Symptoms of Cyclothymic Disorder
According to the DSM-5, there are six diagnostic criterion, with one specifier:
- For at least a two year period, there have been episodes of hypomanic and depressive experiences which do not meet the full DSM-5 diagnostic criteria for hypomania or major depressive disorder.
- The above criteria had been present at least half the time during a two year period, with not more than two months of symptom remission.
- There is no history of diagnoses for manic, hypomanic, or a depressive episode.
- the symptoms in criterion A are cannot be accounted for by a psychotic disorder, such as schizophrenia, schizoaffective disorder, schizophrenifrom disorder, or delusional disorder.

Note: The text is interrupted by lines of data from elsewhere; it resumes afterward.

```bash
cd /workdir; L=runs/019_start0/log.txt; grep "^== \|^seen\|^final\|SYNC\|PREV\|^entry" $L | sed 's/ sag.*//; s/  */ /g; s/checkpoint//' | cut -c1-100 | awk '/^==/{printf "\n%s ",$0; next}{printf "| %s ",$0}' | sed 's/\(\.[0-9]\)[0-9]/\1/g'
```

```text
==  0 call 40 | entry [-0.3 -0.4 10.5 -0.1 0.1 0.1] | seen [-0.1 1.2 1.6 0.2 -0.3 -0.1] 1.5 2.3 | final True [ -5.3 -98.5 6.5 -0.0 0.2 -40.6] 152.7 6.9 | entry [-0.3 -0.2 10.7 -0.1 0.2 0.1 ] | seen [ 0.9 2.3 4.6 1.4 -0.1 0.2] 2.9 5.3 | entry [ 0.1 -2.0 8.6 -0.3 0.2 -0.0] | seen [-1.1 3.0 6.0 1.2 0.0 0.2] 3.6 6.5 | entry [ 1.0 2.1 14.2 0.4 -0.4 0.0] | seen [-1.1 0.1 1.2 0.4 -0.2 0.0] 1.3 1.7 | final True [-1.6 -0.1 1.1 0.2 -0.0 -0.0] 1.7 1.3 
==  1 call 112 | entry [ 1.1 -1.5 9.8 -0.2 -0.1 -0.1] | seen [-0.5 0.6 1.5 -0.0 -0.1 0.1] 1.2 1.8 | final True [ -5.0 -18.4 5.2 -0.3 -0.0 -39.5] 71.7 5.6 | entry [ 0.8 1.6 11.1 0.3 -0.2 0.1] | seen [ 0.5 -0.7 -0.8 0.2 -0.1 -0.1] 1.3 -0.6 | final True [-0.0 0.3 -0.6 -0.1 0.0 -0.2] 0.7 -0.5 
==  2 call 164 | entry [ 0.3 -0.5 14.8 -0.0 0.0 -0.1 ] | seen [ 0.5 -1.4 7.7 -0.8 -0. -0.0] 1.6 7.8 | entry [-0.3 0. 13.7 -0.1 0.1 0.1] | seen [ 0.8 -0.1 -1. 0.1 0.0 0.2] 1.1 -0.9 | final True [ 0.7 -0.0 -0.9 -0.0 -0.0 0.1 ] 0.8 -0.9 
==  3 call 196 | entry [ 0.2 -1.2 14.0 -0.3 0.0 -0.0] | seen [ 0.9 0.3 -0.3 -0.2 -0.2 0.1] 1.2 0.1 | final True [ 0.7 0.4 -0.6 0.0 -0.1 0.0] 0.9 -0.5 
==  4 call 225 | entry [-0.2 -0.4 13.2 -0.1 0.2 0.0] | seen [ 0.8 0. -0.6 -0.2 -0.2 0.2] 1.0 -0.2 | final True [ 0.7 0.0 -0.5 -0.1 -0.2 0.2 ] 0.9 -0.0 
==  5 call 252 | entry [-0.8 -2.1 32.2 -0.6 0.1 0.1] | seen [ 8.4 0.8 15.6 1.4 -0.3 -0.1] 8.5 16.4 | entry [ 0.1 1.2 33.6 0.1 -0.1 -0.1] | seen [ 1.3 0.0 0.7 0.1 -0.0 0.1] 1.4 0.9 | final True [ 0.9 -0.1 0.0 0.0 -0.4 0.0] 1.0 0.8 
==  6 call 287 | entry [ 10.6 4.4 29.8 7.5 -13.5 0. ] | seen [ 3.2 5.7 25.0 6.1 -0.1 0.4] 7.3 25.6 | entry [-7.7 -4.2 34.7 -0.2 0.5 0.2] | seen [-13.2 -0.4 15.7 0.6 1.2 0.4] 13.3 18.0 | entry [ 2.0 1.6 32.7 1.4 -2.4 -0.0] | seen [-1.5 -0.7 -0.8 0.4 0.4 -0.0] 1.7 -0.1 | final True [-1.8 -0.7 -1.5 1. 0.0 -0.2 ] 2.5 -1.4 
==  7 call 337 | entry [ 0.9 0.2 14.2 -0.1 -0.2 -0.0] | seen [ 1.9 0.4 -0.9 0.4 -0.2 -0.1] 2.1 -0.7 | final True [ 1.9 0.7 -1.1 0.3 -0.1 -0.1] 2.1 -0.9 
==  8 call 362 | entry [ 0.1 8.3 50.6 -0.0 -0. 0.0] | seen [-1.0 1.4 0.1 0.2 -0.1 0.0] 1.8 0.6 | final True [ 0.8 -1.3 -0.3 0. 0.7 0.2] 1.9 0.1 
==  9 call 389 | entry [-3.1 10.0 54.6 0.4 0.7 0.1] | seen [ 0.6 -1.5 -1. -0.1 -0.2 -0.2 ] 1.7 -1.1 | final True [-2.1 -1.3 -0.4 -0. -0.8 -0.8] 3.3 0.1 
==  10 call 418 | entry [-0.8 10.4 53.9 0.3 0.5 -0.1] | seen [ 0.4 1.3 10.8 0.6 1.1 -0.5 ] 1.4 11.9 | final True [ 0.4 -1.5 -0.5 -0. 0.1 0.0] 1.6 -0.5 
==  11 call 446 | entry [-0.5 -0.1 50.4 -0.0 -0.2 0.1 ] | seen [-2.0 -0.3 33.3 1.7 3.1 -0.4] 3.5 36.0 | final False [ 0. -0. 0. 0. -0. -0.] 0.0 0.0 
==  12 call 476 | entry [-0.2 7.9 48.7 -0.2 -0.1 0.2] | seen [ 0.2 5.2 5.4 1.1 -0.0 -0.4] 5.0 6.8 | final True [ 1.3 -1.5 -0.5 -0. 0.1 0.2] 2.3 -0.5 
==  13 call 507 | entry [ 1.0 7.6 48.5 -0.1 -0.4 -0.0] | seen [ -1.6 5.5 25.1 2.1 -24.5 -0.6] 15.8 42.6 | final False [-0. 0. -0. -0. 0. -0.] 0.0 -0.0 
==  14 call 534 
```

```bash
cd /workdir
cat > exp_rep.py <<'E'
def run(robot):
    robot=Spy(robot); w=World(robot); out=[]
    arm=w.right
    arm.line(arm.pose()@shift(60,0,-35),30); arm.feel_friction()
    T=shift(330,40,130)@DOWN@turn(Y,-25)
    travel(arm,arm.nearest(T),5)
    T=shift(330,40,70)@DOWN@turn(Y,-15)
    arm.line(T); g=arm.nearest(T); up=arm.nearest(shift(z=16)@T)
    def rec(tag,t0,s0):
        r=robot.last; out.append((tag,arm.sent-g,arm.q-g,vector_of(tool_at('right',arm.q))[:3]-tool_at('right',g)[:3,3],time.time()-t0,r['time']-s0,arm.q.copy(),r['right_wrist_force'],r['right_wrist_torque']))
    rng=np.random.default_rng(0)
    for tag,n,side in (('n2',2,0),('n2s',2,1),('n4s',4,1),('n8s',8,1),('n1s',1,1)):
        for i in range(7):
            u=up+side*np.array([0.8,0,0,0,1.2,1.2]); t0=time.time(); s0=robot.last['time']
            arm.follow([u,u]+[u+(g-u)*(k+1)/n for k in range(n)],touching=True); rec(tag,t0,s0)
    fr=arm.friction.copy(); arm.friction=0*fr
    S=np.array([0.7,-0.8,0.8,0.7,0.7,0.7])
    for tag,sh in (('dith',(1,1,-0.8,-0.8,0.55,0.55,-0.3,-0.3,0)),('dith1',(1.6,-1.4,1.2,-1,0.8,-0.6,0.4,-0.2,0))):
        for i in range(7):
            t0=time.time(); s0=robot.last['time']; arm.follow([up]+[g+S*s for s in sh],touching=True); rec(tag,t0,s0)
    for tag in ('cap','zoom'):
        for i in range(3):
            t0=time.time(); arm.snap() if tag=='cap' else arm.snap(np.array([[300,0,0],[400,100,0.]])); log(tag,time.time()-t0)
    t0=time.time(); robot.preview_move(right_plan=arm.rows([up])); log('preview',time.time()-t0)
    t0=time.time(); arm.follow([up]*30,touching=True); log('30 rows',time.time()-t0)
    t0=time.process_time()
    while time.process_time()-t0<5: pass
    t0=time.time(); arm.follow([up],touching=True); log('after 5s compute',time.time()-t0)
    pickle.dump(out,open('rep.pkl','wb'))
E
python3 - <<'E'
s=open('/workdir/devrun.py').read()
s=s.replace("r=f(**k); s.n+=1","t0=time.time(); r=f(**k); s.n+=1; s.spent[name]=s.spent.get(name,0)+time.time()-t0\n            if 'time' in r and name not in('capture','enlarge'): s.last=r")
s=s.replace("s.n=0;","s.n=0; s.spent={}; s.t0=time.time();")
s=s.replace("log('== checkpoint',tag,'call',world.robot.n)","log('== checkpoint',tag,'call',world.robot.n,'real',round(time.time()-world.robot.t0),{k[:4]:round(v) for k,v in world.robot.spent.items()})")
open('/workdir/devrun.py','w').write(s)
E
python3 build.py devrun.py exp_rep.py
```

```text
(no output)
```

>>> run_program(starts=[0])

- The symptoms cannot be accounted for by substance use or a medical condition.
- The symptoms cause distress or significant impairment in social or occupational functioning.
A specifier the clinician can add is With anxious distress.
The disorder can also be diagnosed in children or adolescents, but the observational period for symptoms is one year rather than two. (American Psychiatric Association, 2013).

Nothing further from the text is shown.